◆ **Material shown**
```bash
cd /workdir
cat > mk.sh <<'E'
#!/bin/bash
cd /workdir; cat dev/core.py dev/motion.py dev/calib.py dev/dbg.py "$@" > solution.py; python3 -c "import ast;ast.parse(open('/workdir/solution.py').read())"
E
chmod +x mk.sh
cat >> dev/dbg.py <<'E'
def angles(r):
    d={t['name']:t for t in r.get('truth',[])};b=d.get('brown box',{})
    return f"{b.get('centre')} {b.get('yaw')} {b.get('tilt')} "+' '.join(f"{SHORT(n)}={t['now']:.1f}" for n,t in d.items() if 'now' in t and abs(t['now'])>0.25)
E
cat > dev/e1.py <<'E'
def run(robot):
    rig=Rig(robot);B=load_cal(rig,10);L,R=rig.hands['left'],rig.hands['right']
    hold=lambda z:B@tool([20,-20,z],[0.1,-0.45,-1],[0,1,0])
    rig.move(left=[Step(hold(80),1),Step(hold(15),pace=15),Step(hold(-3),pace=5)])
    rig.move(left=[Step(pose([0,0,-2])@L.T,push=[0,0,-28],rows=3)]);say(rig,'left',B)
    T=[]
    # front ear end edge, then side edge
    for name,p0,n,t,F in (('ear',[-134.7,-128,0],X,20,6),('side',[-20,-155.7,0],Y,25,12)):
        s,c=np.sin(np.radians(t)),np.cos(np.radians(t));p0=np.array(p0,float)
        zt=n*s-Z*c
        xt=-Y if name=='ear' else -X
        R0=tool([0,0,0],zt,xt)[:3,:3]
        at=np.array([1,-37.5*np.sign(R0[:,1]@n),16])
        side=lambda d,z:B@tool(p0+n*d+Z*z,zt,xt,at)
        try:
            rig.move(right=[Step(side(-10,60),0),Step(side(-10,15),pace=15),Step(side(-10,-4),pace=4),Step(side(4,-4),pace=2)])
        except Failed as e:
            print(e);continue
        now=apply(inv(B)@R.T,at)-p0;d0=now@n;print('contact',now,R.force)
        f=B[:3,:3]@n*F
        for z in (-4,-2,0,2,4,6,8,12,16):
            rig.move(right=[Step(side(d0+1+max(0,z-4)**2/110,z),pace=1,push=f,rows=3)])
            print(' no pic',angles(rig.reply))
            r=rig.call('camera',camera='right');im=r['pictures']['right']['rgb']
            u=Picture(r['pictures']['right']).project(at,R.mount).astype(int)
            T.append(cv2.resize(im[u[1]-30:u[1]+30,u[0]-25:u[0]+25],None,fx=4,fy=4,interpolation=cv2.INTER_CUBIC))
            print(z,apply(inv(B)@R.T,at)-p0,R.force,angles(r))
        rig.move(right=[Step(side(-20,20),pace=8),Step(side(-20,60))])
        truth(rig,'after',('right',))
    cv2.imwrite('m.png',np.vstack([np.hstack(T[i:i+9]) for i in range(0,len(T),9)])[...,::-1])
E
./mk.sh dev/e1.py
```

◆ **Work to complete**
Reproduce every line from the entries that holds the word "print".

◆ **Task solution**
            print(e);continue
        now=apply(inv(B)@R.T,at)-p0;d0=now@n;print('contact',now,R.force)
            print(' no pic',angles(rig.reply))
            print(z,apply(inv(B)@R.T,at)-p0,R.force,angles(r))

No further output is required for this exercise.